By Gordon F. Corbett
gordon@harborside.com

 

    The USA PATRIOT Act is flagrantly un-Constitutional, and the safety of our rights demands its repeal.

    Take just one part:  the Act allows Federal policemen to demand records secretly with "national security letters" that are not search warrants.  The recipient of these "letters" must disclose to Federal authorities someone's private information and keep that disclosure secret from its owner.

    Briefly, these "national security letters" resemble British King George III's "writs of assistance."  The only difference, for so far as I know, is that the King never required someone who received a writ to keep it secret.

    In a way, the USA PATRIOT Act stems from Franklin Roosevelt's New Deal.  Roosevelt thought that if only he could give the Federal Government power to re-shape our economy, he could get us out of the Depression.  So, he ordered his minions to write laws, such as the National Recovery Act, that would supply the "necessary" power.  The only problem was that these laws were flatly un-Constitutional.  So, when they came before the Supreme Court, the Supremes threw them out the window.

    Roosevelt then threatened to pack the court with "justices" who would do what he wanted.  Seeing that their power was in danger, the Supreme Court decided never again to balk future major reforms proposed by the Executive.

    This surrender inaugurated a "tradition" of disregarding Constitutional strictures.  Phrases like "the Constitution is not a suicide pact" became popular ways of saying that our government's founding document is obsolete.  This aphorism also justified something truly inimical to our freedom.  Instead of obeying the Constitution until they could persuade Congress and the States to amend it, the men in power decided simply to ignore it.  And, so they have done, for more than seventy years.

    Fast-forward to today.  The language of the Fourth Amendment and the provisions of the USA PATRIOT Act are diametrically opposed.  So, instead of proposing a Constitutional Amendment whose journey through the States would have taken a long time, and which would almost certainly have ended in failure, Justice Department attorney Viet D. Dinh and his bosses "realistically" wrote legislation as though the Constitution did not exist.

    Our people do not realize all this.  They think that our leaders are looking after our interests, and that if we will only trust them, they will choose to do the things that will benefit those interests most.  That these public guardians will destroy their privacy and do many other nasty things besides is the furthest thing from their minds.

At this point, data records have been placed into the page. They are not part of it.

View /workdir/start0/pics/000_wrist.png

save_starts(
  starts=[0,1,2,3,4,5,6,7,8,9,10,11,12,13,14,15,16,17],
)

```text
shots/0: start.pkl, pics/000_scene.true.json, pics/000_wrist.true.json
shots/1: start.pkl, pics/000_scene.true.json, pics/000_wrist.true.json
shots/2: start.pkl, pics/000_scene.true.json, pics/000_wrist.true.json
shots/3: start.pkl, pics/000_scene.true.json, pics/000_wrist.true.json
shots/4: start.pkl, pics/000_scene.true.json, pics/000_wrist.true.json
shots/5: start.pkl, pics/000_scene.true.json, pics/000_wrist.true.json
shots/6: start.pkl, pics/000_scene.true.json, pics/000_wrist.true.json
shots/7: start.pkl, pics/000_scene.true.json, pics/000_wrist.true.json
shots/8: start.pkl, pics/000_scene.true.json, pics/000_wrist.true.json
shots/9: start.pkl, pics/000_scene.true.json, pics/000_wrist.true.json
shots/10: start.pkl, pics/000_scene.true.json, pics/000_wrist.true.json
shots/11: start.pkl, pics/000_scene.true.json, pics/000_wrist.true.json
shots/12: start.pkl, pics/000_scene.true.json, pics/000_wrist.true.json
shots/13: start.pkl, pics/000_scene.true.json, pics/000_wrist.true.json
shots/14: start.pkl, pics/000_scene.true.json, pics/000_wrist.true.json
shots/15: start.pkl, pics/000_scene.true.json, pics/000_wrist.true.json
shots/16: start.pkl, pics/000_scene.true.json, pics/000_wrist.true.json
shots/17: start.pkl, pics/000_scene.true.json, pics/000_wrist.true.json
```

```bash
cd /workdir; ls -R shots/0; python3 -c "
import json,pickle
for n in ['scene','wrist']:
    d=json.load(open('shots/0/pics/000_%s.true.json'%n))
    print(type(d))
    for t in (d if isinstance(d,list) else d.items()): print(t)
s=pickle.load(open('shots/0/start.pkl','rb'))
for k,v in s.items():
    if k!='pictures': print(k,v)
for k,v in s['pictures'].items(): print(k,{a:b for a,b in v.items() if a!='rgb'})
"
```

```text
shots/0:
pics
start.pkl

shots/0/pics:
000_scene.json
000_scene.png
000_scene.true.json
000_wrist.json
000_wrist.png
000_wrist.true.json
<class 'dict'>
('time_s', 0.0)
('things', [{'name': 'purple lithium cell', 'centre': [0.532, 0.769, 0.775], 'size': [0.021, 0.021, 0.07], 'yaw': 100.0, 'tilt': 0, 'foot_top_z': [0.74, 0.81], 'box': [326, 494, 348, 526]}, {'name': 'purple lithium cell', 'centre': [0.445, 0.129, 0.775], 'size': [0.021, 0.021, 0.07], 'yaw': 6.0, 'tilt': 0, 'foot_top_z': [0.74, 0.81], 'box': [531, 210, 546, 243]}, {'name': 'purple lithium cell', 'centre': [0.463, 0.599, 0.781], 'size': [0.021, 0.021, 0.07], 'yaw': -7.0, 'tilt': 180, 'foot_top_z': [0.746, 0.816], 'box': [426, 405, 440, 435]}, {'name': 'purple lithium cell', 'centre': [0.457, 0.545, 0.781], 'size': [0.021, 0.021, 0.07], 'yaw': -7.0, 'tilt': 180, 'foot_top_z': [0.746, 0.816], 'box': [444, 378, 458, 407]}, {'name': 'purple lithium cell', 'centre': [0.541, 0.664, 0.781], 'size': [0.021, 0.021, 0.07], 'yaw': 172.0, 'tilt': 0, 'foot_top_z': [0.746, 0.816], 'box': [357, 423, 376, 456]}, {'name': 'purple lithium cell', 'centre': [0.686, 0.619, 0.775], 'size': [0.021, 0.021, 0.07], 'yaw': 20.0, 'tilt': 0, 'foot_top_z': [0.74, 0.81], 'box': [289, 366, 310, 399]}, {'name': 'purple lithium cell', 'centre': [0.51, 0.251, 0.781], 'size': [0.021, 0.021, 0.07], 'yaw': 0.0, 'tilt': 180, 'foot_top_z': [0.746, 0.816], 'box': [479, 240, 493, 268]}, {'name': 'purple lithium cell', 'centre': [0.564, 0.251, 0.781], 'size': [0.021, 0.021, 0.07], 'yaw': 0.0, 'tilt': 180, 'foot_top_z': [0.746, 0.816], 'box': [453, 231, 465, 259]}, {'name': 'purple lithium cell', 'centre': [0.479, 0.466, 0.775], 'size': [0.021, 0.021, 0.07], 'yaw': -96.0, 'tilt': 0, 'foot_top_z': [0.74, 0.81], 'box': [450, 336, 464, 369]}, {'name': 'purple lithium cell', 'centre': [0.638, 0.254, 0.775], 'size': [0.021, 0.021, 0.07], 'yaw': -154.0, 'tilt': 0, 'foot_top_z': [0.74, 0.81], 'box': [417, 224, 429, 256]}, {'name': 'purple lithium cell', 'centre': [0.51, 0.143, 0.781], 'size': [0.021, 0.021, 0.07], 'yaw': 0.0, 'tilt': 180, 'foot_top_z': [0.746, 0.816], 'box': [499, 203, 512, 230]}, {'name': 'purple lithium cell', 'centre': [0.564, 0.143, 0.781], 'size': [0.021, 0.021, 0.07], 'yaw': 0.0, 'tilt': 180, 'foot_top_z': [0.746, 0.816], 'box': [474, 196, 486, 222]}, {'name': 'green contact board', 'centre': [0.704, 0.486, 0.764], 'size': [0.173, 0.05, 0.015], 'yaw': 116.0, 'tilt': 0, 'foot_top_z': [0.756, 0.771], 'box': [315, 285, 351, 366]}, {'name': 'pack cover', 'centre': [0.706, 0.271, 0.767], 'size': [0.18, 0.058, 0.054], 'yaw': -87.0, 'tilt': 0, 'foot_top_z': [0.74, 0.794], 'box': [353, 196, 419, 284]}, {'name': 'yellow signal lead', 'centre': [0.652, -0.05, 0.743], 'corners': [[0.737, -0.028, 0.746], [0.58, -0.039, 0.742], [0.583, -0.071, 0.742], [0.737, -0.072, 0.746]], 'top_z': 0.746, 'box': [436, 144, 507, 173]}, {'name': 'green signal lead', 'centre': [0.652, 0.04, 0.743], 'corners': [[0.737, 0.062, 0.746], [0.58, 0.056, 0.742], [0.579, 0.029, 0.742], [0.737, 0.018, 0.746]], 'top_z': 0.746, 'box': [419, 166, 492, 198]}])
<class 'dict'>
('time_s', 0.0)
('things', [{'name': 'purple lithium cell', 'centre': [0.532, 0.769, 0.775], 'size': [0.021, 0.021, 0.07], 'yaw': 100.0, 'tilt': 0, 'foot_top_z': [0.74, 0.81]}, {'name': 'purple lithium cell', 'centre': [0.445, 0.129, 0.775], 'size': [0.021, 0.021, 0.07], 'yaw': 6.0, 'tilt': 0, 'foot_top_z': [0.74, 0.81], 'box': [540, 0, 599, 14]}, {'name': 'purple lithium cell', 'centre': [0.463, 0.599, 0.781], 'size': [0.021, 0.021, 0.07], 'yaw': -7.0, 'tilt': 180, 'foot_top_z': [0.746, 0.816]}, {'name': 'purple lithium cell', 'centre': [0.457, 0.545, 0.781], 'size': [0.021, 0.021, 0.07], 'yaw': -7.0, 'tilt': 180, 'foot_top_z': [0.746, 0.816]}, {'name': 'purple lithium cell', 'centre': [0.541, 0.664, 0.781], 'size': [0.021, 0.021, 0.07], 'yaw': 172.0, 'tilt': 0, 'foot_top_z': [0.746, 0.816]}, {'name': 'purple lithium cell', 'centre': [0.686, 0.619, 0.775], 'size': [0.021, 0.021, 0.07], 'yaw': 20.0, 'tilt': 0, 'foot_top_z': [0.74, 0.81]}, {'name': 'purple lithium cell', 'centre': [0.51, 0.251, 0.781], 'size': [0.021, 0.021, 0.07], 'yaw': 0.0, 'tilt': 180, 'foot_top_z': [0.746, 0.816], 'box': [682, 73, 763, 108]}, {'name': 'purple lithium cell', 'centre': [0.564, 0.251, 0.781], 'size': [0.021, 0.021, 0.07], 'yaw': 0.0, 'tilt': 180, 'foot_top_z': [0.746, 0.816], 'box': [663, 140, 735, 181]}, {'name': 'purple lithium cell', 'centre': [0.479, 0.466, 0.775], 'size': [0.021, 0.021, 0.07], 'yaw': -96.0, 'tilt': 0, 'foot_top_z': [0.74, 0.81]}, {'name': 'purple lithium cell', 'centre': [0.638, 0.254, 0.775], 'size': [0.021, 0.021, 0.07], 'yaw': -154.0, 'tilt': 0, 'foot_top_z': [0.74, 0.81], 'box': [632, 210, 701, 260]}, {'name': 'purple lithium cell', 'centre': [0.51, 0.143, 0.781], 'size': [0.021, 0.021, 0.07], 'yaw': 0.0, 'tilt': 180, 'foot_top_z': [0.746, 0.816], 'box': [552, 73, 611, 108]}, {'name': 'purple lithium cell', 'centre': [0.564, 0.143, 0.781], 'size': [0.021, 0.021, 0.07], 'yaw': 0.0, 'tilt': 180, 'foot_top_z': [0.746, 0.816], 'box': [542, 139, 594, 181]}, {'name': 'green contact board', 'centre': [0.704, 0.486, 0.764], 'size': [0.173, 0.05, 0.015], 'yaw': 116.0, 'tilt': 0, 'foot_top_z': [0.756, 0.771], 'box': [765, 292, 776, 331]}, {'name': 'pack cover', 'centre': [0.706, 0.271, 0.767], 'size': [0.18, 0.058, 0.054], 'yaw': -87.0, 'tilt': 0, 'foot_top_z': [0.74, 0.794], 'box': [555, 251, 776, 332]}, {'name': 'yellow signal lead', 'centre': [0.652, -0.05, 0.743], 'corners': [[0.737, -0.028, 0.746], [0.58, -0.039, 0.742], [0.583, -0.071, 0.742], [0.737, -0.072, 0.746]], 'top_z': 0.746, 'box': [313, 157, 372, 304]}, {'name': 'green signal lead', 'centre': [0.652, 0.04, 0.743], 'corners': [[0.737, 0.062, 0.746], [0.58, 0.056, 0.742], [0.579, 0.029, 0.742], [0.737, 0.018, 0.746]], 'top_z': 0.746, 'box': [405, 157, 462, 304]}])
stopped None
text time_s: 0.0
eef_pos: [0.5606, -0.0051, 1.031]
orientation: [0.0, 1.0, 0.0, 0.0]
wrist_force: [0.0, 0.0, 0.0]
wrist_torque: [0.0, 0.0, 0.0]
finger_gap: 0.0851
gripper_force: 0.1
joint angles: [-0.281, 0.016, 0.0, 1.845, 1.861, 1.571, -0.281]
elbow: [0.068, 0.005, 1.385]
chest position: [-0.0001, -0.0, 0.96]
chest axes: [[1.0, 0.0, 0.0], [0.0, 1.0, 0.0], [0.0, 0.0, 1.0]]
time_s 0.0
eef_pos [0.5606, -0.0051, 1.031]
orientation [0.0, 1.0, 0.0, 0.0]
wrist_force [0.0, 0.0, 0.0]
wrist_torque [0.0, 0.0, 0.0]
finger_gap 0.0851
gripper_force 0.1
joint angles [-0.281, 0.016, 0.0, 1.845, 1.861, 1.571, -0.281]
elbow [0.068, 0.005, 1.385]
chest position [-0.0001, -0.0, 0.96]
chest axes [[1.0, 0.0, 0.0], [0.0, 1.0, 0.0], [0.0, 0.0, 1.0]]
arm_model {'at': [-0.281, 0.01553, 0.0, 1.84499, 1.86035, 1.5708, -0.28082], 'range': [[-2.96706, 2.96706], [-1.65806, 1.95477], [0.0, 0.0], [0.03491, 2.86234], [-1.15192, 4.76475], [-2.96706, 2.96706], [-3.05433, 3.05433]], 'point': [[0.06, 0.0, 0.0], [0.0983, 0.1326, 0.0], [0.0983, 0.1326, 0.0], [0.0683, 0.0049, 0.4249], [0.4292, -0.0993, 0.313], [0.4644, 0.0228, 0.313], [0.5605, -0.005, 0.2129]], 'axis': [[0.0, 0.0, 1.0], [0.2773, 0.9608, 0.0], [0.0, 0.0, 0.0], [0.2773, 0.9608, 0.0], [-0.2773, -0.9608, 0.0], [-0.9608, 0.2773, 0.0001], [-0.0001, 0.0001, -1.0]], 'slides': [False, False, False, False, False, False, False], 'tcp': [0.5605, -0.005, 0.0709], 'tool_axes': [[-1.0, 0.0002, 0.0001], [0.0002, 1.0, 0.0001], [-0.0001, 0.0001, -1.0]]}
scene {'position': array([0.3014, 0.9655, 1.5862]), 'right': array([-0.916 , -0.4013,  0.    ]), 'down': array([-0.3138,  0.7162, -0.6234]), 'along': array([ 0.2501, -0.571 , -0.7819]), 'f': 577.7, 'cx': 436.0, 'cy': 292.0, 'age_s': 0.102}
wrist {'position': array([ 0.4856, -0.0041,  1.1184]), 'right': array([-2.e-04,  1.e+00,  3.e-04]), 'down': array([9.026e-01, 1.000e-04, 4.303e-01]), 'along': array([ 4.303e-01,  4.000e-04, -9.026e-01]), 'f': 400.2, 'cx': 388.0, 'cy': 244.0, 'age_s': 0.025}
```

    To understand the danger they face so unknowingly, they need to see a contrast;  and, the best way to highlight that contrast is to create a conflict.  That is why people from all sectors of our political spectrum are offering bills in our States' legislatures to oppose the USA PATRIOT Act.  When the committees' chairmen allow these bills to be heard, both the legislators and the public learn what the USA PATRIOT Act is:  an almost unlimited grant of power to rifle our homes, offices, papers, and effects, in flagrant defiance of our Constitution's Fourth Amendment.

    At the least, opponents of the Act get a chance to let off steam.  At the most, passage of the opposing bills creates a drama that might show every American the danger that unchecked power poses.